Max profit roughly equals short-call strike minus cost basis plus net premium; max loss roughly equals cost basis minus long-put strike minus net premium. Breakeven shifts by the net premium. For the BCE collar priced from the end-of-day chain at a 30-day expiry (ATM IV 20.50%), the computed maximum profit is $98.00 per contract and the computed maximum loss is -$102.00 per contract. Live intraday quotes will differ as the chain moves through the trading session.
What is the breakeven for a BCE collar?
The breakeven for the BCE collar priced on this page is roughly $24.02 at expiration, derived from end-of-day chain premiums. Breakeven is the underlying price at which the strategy's P&L crosses zero ignoring transaction costs and assignment risk.
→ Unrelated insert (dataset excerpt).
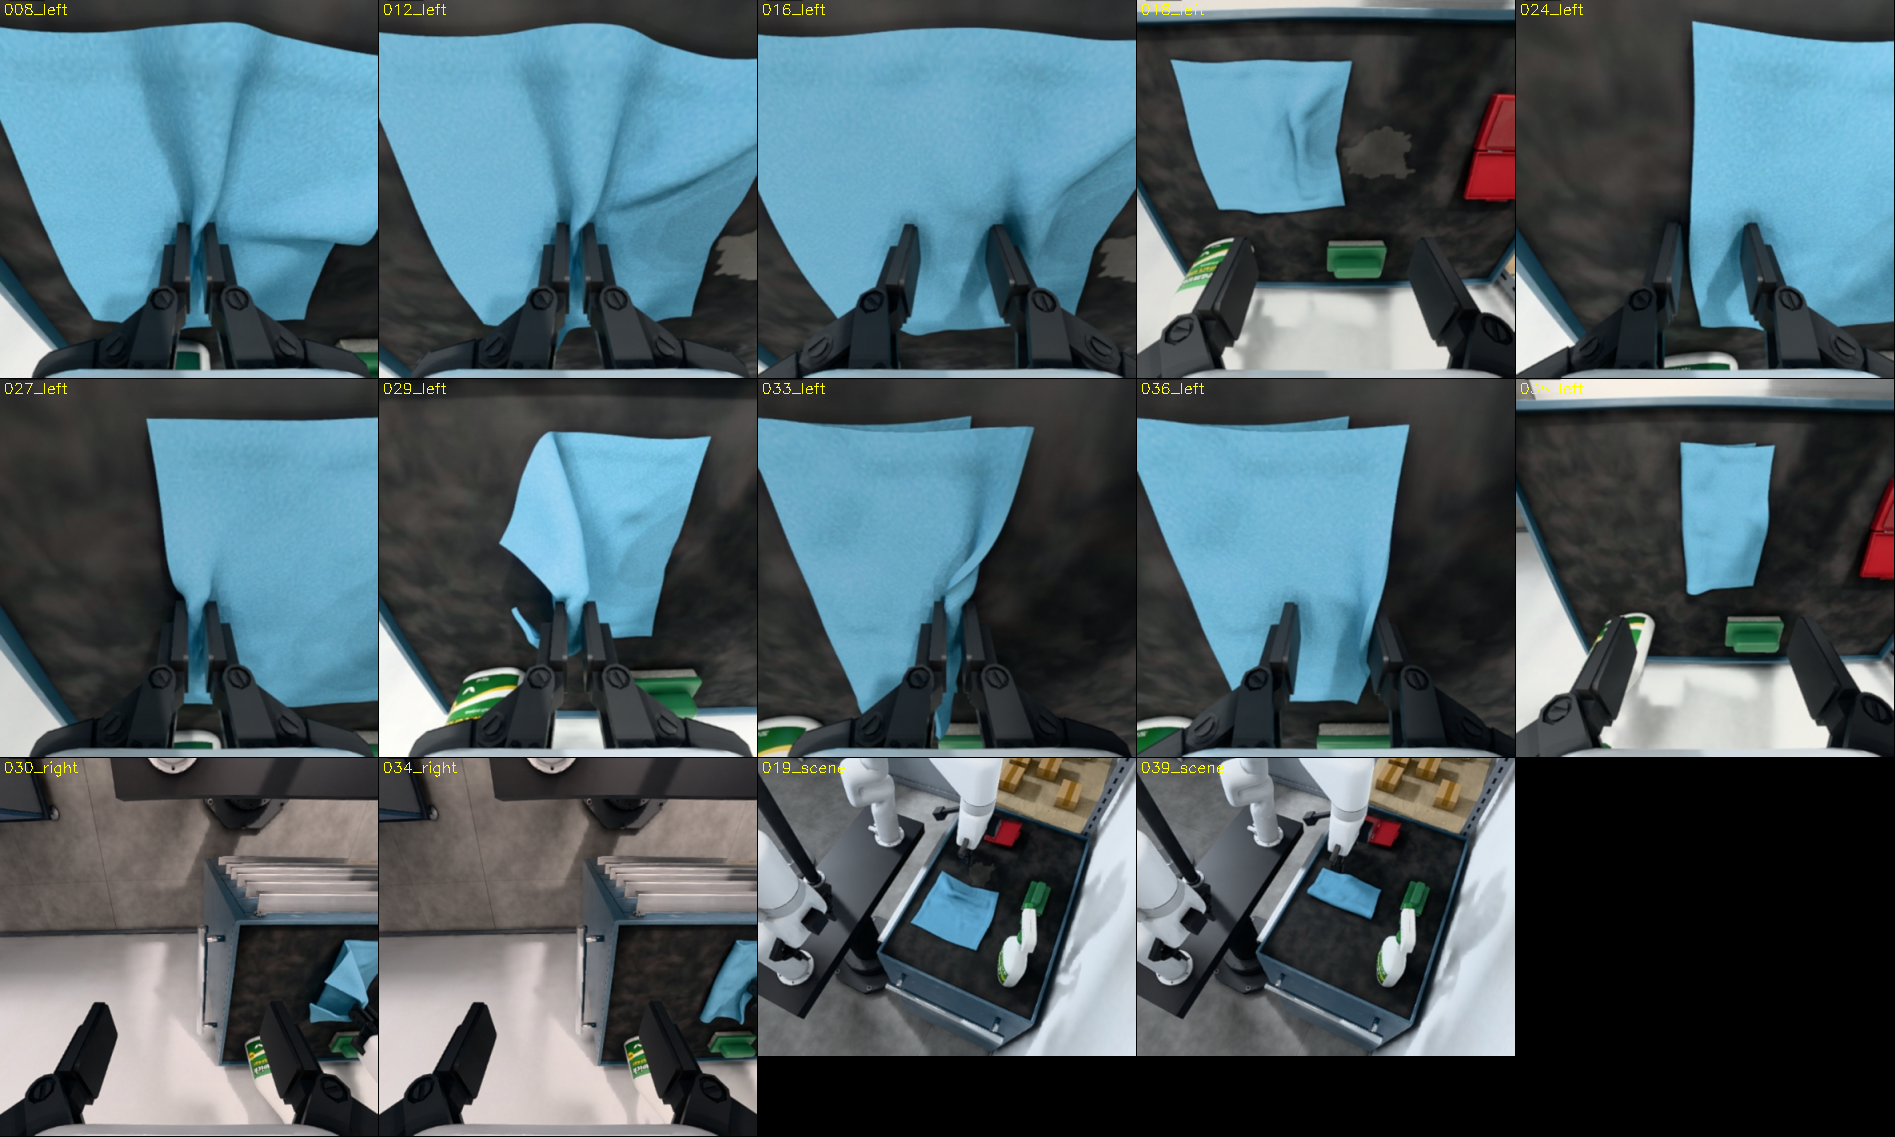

The current BCE market-implied 1-standard-deviation expected move is approximately 5.88%; if the move sits well outside the breakeven distance, the structure's risk-reward becomes correspondingly tighter.
When should you consider a collar on BCE?
Collars on BCE hedge an existing long BCE stock position; the long put sets a floor while the short call finances it, often run as a near-zero-cost hedge during expected volatility windows.
How does current BCE implied volatility affect this collar?
BCE ATM IV is at 20.50% with IV rank near 18.47%, which is on the low end of its 1-year range. Premium-buying structures (long call, long put, debit spreads) are relatively cheap in this regime; premium-selling structures collect less credit per unit risk.